MBTA acknowledges federal probe of safety

Federal transit officials will meet with T leaders this week to kick off a safety investigation into the agency, MBTA General Manager Steve Poftak said Tuesday, amid heightened scrutiny following a series of high-profile and sometimes fatal incidents.

A day after the Boston Globe reported that the Federal Transit Administration sent officials a letter describing itself as "extremely concerned with the ongoing safety issues" at the MBTA, Poftak said he and his team welcome additional federal oversight and emphasized that he believes the network of trains, buses and ferries around greater Boston is safe for riders.

While Poftak said it is not "unprecedented" for the FTA to expand its safety oversight role, he could not identify a previous instance in which the federal agency pursued such a "formalized process."

"This is a process that we are pleased to cooperate with the FTA on," Poftak told reporters after an unrelated Fairmount Line event, according to audio provided by a Department of Transportation spokesperson. "I've pledged both externally to the FTA and I've made it clear to everyone at the MBTA that we want to engage and cooperate and collaborate in this process. If we identify any shortcomings related to safety, we will mitigate those immediately."

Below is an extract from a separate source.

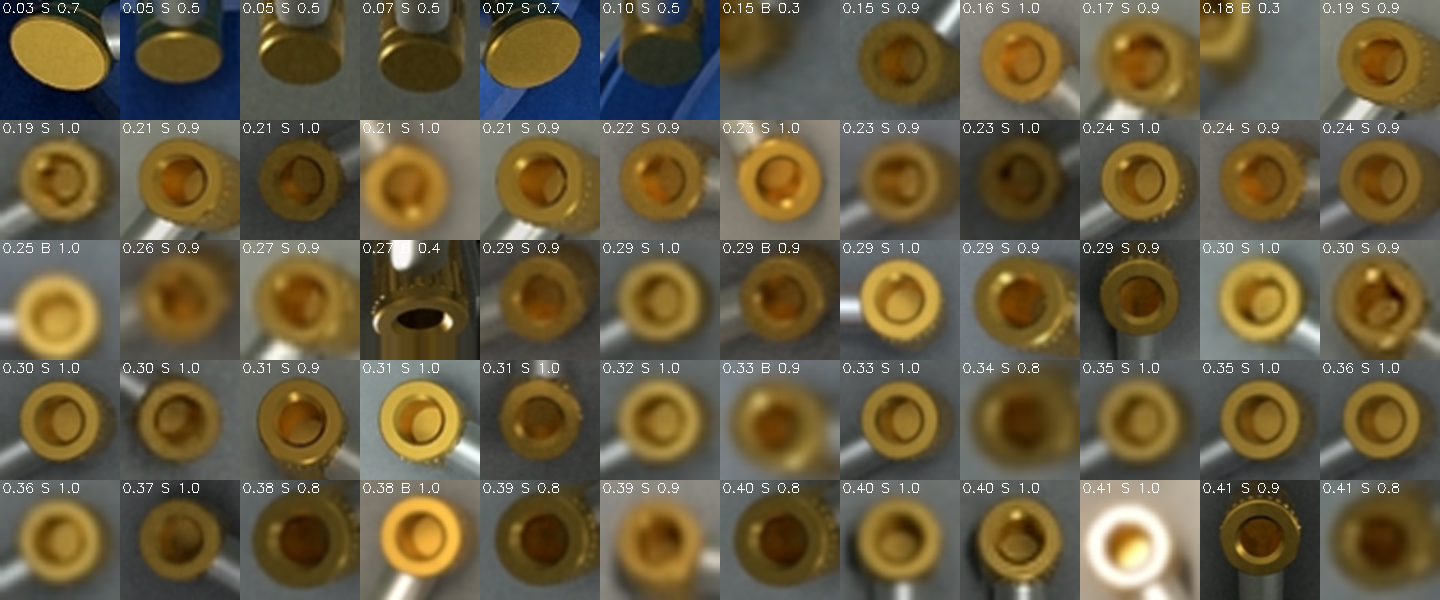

The Globe reported Monday that FTA Associate Administrator for Transit Safety and Oversight Joe DeLorenzo wrote to Massachusetts officials in mid-April outlining concerns with a "pattern of safety incidents," including the April 10 death of Robinson Lalin after he became trapped in a Red Line train door.

FTA officials now plan to take on an "increased safety oversight role" at the T, according to the Globe.

"It will begin this week with a series of meetings," Poftak said Tuesday.

An FTA spokesperson could not be reached for immediate comment Tuesday afternoon.

The increase in federal scrutiny on the T's safety comes two and a half years after an independent panel of experts concluded that a combination of lapses in maintenance and inspections, cost-cutting, and leadership failures contributed to a "questionable" approach to safety.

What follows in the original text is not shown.